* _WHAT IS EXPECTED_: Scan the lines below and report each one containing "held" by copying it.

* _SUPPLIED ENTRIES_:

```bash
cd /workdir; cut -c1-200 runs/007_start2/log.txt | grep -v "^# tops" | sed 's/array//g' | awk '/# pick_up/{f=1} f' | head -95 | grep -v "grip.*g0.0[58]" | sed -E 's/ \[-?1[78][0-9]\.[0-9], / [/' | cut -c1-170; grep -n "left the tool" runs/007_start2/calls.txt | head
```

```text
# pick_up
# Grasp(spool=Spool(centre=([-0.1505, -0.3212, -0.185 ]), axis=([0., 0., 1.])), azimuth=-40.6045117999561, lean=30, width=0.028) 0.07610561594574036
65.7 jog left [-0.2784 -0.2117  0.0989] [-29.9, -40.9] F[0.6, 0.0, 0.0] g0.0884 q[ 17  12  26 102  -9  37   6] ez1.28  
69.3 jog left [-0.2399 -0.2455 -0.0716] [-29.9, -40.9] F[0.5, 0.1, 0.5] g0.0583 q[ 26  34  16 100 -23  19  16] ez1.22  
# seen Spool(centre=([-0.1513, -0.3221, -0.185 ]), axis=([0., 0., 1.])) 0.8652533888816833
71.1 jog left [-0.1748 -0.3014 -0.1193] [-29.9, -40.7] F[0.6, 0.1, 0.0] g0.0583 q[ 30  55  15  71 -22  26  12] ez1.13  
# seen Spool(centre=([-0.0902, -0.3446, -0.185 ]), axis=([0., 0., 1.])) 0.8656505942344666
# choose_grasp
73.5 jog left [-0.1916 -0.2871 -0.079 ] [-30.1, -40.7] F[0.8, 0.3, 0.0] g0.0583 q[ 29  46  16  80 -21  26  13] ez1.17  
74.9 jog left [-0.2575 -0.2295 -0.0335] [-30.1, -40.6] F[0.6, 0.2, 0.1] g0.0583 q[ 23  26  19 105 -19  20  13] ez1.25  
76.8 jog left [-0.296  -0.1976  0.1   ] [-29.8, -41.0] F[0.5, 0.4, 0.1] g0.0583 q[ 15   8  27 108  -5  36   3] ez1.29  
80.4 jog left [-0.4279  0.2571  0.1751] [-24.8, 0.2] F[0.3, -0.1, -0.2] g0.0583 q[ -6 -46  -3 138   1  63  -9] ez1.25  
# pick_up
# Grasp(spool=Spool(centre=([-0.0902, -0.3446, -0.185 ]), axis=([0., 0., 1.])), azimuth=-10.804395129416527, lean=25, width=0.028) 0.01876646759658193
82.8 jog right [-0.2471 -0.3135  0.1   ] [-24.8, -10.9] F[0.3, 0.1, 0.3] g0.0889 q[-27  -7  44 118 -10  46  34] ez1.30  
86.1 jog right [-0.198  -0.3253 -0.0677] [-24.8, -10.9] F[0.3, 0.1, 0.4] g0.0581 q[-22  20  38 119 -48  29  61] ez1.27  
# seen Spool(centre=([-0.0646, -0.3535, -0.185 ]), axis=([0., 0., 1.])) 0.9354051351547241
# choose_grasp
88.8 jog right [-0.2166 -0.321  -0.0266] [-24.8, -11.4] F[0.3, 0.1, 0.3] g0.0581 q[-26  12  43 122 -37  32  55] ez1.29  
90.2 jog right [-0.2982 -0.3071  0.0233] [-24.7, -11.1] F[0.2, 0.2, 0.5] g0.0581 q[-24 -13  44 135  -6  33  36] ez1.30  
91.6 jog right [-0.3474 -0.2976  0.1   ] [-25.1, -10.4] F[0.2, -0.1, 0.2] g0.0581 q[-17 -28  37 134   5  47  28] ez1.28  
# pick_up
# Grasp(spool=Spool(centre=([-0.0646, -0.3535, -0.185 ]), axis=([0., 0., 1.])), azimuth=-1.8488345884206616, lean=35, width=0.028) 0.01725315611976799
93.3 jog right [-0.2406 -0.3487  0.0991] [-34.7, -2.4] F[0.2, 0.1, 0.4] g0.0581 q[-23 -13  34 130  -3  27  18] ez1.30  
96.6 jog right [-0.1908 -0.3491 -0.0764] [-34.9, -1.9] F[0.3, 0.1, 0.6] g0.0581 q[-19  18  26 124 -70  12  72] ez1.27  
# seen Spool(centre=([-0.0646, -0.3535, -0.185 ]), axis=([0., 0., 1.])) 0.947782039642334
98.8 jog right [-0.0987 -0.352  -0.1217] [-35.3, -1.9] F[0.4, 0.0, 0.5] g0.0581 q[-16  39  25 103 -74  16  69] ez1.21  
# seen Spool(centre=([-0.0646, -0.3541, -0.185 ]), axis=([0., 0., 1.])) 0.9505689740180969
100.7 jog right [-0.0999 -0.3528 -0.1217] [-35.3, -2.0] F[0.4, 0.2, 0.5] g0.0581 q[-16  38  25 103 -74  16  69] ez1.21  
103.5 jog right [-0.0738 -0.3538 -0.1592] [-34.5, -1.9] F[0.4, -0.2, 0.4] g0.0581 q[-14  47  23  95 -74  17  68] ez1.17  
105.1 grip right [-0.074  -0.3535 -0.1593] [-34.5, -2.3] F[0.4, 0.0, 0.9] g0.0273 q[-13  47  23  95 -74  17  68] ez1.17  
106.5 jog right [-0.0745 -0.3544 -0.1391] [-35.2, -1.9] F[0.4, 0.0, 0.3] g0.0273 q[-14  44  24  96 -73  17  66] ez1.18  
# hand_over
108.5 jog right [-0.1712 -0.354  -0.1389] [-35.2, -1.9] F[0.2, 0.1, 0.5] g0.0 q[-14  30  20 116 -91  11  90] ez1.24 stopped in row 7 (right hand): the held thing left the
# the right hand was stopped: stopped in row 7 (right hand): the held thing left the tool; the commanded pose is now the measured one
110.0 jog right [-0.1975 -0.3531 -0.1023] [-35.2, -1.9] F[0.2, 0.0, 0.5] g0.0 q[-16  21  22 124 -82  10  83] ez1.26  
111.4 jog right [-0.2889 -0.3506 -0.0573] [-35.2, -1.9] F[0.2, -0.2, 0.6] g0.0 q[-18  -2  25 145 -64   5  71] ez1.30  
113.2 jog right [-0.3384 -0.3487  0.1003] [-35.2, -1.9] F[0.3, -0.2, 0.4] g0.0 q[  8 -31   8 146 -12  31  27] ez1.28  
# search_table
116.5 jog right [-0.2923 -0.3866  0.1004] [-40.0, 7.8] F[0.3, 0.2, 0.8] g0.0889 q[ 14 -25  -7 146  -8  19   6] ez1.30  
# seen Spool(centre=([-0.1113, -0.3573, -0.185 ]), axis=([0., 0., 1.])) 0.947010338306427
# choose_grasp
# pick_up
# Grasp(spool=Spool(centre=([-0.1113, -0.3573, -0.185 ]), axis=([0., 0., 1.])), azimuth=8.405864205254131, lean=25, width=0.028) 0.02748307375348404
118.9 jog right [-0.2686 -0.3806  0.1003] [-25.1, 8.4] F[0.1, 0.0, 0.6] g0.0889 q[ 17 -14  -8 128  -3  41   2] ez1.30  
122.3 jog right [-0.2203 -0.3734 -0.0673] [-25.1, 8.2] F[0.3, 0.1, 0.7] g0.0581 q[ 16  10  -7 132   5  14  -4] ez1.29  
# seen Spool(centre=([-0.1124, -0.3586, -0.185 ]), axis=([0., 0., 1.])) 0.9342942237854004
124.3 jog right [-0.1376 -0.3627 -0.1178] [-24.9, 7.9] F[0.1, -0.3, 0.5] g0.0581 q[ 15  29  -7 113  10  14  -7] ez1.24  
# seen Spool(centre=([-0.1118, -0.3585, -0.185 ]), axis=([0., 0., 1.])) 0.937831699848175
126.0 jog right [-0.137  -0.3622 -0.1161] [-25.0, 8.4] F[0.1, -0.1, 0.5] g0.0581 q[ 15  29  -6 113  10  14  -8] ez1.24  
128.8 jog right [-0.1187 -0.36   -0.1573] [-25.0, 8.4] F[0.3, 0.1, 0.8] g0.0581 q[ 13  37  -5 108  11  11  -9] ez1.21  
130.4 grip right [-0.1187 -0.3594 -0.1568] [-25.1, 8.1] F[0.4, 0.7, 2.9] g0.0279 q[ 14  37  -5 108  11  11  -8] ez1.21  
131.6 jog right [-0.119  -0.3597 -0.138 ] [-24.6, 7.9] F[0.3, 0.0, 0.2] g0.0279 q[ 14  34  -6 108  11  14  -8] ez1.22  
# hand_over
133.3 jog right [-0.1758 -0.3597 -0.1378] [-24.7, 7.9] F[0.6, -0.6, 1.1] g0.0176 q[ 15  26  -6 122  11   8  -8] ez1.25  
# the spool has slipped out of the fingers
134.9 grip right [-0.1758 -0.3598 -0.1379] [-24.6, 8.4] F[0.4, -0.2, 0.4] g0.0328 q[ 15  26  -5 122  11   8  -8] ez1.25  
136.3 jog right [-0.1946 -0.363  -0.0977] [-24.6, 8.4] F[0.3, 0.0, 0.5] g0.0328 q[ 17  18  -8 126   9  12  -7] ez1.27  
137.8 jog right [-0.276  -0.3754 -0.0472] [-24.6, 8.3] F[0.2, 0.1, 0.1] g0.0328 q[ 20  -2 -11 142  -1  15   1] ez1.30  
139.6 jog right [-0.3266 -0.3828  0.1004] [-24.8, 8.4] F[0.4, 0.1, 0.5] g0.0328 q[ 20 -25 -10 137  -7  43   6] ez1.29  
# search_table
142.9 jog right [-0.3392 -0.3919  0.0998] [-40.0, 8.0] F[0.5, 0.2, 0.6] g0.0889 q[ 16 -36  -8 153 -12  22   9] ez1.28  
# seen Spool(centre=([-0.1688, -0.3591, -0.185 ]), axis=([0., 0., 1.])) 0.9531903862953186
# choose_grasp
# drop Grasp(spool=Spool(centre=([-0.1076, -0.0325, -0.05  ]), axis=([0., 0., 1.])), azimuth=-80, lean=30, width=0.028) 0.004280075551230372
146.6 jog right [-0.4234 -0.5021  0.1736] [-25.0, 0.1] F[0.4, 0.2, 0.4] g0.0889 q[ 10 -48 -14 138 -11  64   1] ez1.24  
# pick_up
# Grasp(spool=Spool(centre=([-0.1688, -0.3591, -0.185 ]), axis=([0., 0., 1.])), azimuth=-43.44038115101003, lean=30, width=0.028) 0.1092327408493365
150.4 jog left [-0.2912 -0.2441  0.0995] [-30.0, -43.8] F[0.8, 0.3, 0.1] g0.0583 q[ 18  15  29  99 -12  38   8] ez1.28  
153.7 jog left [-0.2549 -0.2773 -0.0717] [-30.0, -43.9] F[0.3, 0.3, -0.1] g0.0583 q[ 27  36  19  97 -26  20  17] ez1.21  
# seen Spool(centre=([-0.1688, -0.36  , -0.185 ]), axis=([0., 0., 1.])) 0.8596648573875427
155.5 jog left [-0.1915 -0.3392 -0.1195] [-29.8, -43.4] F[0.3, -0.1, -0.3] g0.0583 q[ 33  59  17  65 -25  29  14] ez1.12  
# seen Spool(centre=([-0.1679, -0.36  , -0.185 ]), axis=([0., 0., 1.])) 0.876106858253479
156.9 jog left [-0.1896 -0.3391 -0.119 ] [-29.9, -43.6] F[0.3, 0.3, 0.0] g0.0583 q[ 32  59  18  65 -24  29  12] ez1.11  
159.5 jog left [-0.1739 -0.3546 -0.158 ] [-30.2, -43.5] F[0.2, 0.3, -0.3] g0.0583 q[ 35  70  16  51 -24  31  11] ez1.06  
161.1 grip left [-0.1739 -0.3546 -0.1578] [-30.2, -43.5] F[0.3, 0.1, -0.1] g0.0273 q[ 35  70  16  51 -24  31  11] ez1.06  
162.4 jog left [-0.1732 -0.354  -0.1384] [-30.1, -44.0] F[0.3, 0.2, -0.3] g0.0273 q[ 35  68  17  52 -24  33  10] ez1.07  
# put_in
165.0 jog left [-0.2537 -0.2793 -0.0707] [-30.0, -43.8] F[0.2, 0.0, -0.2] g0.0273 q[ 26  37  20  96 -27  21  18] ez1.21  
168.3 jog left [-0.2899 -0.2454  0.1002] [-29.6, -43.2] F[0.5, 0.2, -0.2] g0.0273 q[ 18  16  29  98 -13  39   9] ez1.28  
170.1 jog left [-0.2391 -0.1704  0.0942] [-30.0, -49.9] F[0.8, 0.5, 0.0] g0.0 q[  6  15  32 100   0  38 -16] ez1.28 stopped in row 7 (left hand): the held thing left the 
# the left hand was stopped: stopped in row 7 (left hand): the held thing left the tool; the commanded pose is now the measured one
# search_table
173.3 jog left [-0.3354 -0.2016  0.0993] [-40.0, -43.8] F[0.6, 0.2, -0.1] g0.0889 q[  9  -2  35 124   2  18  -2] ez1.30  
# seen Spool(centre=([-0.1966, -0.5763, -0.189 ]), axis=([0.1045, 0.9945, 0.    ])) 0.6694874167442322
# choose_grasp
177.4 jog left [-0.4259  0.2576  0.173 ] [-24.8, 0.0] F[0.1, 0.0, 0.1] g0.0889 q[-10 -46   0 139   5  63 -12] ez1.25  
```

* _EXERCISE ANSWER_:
108.5 jog right [-0.1712 -0.354  -0.1389] [-35.2, -1.9] F[0.2, 0.1, 0.5] g0.0 q[-14  30  20 116 -91  11  90] ez1.24 stopped in row 7 (right hand): the held thing left the
# the right hand was stopped: stopped in row 7 (right hand): the held thing left the tool; the commanded pose is now the measured one
170.1 jog left [-0.2391 -0.1704  0.0942] [-30.0, -49.9] F[0.8, 0.5, 0.0] g0.0 q[  6  15  32 100   0  38 -16] ez1.28 stopped in row 7 (left hand): the held thing left the 
# the left hand was stopped: stopped in row 7 (left hand): the held thing left the tool; the commanded pose is now the measured one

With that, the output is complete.